Avista Corp. Rates Manager Tom Dukich said Tuesday that consultants low-balled their own numbers to come up with recommendations that Washington roll back the utility’s electricity and natural gas rates.

The Spokane utility had sought a $26.3 million electricity rate increase and a $4.9 million natural gas increase.

Instead, the staff of the Utilities and Transportation Commission recommended on Friday a $16.5 million cut in electricity revenues and just $785,000 in additional gas revenues.

The assistant attorney general who represents consumers before the commission also proposed rate cuts.

The three-member commission is not bound by either recommendation.

Avista’s rates have advanced 3.5 percent during the past decade. The company’s request wouId have lifted residential electricity rates 14 percent and gas rates 6.5 percent.

Although several factors contributed to the gulf between the county and the staff, Dukich said two issues – rate of return and power supply – accounted for much of gap.

He said the Virginia-based consultant who analyzed Avista’s capital structure pegged the equity portion at 42 percent, compared with 44 percent for a peer group.

Then the consultant allowed only 10.4 percent return on the equity, compared with 11.4 percent for the peer group, he said.

Avista had proposed a 47 percent utility share, on which the company would be allowed to earn 12.25 rent.

Debt, such as bonds, comprises rest of Avista’s overall capital structure.

Dukich said the difference in the company and staff analyses constitutes $13 million of the overall difference of $43 million in the final rate calculations.

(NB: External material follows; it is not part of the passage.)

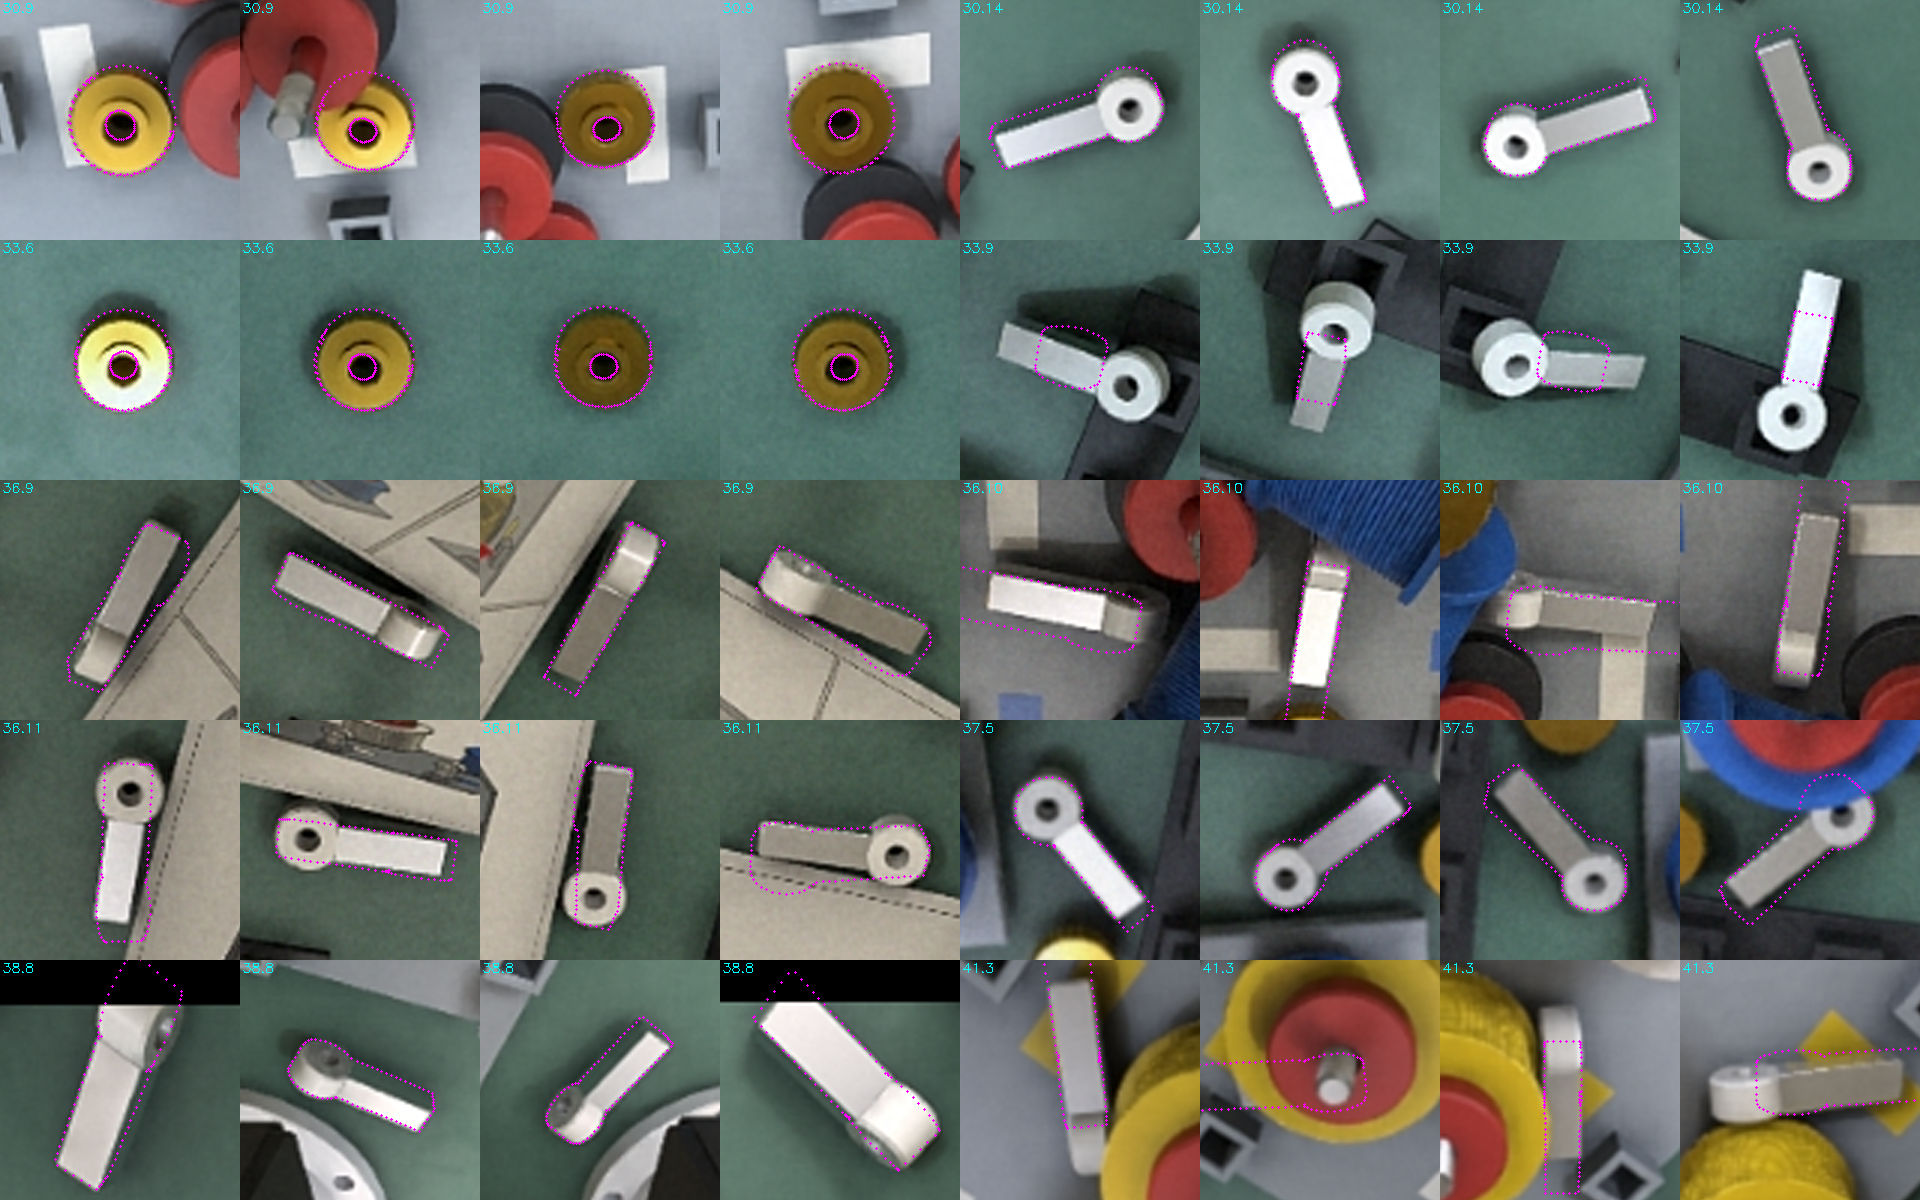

Turning to power supply, he said the staff did not allow the company to recover any of the $4 million the company will spend replacing power from the Centralia Power Plant, which Avista and its partners sold last week to a Canadian utility.

Dukich said Washington consumers are splitting $19 million in revenues from that sale.

The staff also assumed Avista would earn $5 million annually from its energy-trading activity, he said. In fact, the company lost $5 million in 1999.

Different assumptions about the amount of water that would flow through company hydroprojects created a $9 million revenue sinkhole, Dukich said.

Other quarrels involve allowances from the 1996 ice storm, last year’s corporate name change and the shift of some costs from the rate base to expenses.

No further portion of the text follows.